I’ve mentioned in earlier post that for decades I’ve been dealing with depression. (Actually, I think it showed up in my teen or maybe even pre-teen years.) To reiterate for those who don’t understand, depression is NOT merely just feeling wordlessly sad: it is having your brain functions depressed, pushed down and held down. It’s not feeling sad: it is feeling nothing except the loss of feeling. Usually emotions leave first (so you start ghosting through your life), and close behind thinking ability degrades (at my worst, I could barely form or understand simple sentences. I, who used to do calculus, would mess up basic arithmetic.) You can recover, but statistically the more episodes you have and the deeper you sink, the likelihood of you falling again and sinking deeper increases. Depression is cancer of the mind – not the brain, but the mind, the residency of your awareness of life. You become a spectator, a ghost. It’s living in a horror movie. It fucking sucks. I’ve had it under control for many years, but I know it never, ever goes completely away. Many, many times I have to ask myself if I’m responding appropriately to the common frustrations of life or if my demon is whispering in my ear.
I bring this up now because I do wonder how much my Depression Demon plays hand-in-hand with my “Little Fucker” Cancer Tumor. When I was first diagnosed with cancer and rather easily accepted my death sentence, I must admit that I also felt a small measure of relief. Yes, relief.

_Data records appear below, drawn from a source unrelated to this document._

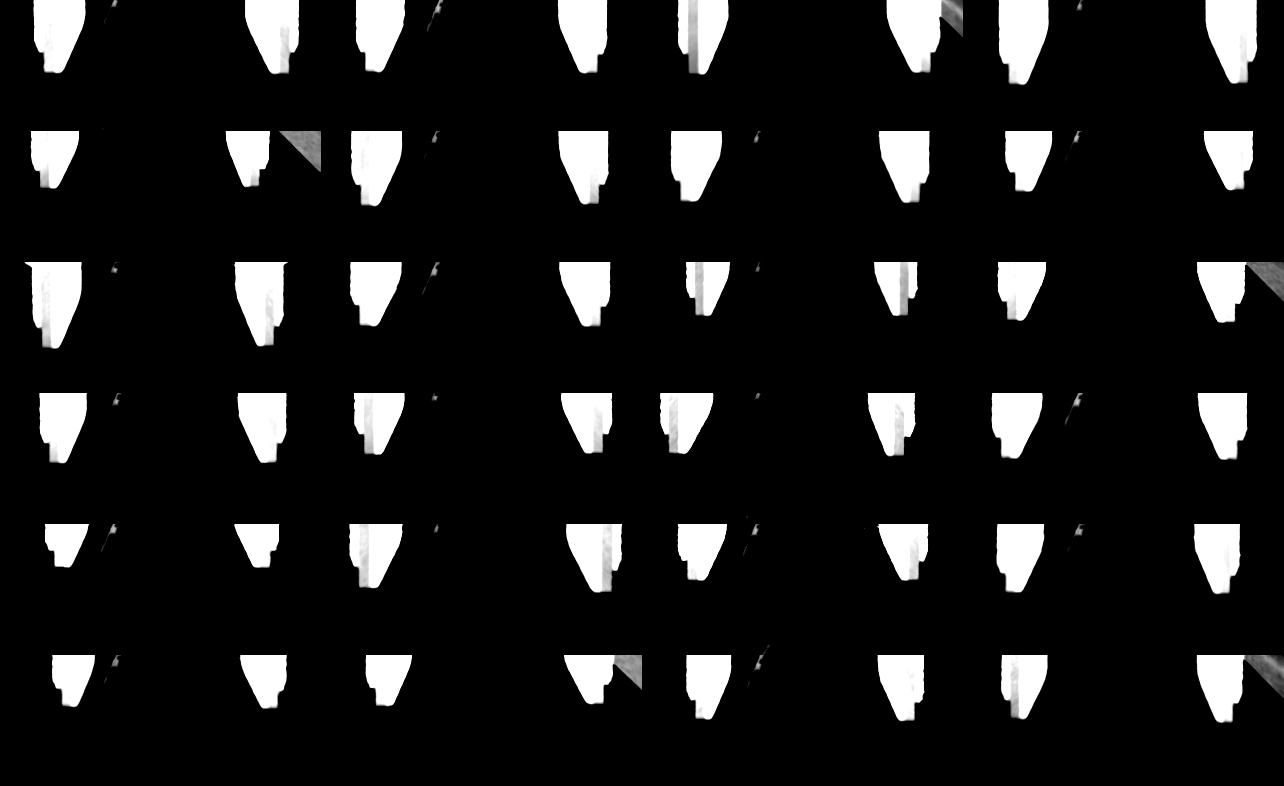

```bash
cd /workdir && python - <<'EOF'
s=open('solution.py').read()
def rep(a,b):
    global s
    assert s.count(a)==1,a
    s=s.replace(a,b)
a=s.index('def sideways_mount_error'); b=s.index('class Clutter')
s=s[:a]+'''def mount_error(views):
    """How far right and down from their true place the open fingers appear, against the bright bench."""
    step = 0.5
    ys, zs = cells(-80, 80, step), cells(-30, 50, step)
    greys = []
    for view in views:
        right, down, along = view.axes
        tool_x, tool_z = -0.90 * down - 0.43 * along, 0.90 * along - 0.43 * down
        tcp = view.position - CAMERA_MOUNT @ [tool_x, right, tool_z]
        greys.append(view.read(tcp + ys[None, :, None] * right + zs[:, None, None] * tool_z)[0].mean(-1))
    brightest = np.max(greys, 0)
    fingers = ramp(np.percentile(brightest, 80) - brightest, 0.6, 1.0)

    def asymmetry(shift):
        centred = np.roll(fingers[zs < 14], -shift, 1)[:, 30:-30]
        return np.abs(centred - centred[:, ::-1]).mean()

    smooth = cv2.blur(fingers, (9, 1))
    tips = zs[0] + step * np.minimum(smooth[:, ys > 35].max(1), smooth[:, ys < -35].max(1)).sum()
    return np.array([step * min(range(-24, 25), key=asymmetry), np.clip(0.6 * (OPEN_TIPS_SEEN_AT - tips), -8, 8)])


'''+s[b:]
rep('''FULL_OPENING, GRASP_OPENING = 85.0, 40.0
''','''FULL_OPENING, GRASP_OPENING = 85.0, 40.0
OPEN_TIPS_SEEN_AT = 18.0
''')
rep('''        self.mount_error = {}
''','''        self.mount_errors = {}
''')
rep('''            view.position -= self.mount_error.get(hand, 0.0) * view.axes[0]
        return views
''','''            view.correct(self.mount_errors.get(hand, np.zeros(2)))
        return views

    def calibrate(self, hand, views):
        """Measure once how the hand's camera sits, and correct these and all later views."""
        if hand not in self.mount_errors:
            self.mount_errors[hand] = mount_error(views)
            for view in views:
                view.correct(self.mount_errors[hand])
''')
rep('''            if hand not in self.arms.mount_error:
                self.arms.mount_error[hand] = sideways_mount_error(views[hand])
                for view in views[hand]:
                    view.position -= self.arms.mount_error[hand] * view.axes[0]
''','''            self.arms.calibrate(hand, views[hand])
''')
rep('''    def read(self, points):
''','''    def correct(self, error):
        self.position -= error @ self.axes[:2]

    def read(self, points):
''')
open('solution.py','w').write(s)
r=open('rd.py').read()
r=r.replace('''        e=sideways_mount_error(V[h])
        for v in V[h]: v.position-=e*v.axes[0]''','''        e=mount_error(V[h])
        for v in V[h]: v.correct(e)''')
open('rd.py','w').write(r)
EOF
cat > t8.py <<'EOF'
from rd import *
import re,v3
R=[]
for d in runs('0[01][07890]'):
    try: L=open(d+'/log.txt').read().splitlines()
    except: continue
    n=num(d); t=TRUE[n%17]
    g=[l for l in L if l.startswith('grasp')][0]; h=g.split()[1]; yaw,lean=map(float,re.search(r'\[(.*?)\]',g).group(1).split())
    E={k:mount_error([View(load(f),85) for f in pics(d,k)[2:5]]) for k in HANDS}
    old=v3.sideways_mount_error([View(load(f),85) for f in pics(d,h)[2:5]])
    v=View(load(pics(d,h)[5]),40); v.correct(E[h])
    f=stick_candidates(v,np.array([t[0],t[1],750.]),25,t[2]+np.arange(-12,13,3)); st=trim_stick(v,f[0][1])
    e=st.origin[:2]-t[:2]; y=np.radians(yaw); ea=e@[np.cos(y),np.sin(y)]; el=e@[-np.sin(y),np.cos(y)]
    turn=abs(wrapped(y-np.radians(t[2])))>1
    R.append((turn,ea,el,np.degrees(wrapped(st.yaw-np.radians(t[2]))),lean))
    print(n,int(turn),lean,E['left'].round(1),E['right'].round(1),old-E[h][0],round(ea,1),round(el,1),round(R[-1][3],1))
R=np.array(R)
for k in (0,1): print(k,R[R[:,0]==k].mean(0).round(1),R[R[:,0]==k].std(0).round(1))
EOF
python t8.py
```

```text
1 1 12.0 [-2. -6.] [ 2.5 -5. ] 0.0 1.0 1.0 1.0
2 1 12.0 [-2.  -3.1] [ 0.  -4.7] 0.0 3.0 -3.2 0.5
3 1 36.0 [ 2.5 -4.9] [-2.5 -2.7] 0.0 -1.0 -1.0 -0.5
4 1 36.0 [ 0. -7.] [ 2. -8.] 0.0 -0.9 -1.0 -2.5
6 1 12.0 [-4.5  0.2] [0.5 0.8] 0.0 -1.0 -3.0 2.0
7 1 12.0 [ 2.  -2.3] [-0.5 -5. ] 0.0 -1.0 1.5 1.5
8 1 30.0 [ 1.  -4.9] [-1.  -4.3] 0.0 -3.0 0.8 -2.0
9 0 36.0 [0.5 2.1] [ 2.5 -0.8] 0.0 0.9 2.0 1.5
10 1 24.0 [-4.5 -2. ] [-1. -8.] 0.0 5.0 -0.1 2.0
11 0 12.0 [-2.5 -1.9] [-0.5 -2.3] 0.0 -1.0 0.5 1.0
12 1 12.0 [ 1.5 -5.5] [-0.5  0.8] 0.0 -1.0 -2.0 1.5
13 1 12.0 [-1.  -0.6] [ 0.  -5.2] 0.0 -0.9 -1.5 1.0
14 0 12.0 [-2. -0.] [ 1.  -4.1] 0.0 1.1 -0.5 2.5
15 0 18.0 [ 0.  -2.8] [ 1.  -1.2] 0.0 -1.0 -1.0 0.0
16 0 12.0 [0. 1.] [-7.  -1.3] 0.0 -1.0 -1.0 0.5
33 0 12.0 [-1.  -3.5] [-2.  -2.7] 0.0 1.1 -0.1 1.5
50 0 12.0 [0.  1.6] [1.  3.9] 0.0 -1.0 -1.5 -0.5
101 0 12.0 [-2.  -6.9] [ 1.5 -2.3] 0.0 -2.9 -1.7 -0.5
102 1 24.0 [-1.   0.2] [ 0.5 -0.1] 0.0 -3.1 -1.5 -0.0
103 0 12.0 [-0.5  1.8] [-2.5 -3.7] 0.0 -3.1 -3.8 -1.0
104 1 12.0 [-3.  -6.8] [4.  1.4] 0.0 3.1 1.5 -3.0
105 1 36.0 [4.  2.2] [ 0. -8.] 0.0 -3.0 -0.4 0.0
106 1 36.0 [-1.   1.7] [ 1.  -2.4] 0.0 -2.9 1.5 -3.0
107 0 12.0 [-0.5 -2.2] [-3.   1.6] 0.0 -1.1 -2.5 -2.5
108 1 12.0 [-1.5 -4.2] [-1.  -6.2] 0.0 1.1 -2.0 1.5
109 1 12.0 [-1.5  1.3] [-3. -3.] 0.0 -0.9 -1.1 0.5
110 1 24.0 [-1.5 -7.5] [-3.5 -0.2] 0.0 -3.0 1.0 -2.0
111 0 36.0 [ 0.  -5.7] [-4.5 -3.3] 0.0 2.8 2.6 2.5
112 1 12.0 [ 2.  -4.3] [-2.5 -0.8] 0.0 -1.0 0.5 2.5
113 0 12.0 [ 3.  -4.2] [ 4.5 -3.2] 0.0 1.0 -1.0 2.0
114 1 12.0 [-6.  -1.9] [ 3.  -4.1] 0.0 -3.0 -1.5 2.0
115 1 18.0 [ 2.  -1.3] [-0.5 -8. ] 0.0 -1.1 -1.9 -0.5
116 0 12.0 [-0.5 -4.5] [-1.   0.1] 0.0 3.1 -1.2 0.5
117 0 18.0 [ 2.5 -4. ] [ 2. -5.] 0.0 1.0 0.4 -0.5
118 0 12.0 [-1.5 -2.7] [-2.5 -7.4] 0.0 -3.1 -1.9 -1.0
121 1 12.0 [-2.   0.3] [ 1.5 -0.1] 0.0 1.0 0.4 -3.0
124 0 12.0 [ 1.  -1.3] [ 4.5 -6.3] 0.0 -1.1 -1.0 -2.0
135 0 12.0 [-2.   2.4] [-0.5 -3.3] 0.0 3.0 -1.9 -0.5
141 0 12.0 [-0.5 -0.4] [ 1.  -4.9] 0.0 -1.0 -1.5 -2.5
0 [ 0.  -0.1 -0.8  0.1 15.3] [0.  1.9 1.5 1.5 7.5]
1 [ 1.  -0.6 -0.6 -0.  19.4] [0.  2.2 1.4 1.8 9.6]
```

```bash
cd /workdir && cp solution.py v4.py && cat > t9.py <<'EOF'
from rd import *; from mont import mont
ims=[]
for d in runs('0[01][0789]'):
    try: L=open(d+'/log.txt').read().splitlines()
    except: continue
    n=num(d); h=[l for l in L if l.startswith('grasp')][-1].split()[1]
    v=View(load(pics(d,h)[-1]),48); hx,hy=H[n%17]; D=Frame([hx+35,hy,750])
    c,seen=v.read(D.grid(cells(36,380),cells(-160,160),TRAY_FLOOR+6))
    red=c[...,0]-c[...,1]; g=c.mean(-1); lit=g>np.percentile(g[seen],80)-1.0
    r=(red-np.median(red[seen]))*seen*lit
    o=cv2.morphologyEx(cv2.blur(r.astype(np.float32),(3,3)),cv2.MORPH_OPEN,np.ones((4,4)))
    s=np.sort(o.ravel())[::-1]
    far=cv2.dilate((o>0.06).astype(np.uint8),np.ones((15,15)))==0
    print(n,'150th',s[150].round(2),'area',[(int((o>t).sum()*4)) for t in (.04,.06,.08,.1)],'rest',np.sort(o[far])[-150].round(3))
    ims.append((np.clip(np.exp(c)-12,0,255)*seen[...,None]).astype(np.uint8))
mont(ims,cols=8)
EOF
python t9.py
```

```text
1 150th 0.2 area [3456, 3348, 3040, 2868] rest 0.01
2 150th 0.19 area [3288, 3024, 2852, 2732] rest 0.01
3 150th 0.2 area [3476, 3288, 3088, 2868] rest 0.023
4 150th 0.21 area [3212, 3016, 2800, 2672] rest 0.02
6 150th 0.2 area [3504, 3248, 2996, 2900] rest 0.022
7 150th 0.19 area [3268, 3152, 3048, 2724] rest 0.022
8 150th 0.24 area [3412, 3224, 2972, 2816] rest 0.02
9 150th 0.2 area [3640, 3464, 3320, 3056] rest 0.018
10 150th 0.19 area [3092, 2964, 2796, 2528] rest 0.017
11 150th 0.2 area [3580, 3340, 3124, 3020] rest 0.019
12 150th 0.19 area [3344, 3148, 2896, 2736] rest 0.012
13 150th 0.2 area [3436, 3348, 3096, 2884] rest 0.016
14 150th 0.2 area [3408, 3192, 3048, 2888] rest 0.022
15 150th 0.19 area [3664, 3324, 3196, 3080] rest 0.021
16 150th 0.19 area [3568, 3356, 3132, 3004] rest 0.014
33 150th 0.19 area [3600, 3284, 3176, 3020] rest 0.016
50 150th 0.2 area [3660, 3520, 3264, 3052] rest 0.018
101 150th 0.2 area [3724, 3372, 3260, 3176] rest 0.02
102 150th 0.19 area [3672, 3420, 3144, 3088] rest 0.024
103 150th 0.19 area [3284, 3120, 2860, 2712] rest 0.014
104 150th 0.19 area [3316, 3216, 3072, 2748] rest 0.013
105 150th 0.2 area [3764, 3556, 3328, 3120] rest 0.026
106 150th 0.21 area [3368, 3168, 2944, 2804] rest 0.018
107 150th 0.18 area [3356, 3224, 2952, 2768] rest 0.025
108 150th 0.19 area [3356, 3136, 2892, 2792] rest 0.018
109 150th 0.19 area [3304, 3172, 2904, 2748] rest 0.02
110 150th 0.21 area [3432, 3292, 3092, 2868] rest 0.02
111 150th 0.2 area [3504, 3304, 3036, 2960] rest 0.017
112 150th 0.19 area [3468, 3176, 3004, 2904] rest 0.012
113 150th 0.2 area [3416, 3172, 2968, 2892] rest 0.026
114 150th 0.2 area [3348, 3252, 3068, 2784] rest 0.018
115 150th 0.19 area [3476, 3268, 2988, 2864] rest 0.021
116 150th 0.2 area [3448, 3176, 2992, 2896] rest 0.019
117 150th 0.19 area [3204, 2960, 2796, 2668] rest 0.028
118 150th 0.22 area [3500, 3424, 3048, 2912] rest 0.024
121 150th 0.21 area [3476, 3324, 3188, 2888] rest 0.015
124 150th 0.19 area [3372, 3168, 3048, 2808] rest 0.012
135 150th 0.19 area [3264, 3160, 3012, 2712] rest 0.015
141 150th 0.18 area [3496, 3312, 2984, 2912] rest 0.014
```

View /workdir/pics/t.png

The struggle was coming to an end.
Now, though, with the evidence of the chemo beating down on “Little Fucker”, I believe I will have more time. In anyone’s life there is seldom enough time (cue Jim Croce, “There never seems to be enough time, to do the things you want to do, once you find them.”), but now I have solid reasons to believe I have a little more life than I thought I did at diagnosis. And that gives my Depression Demon a good kick in the nuts. BooYAAA!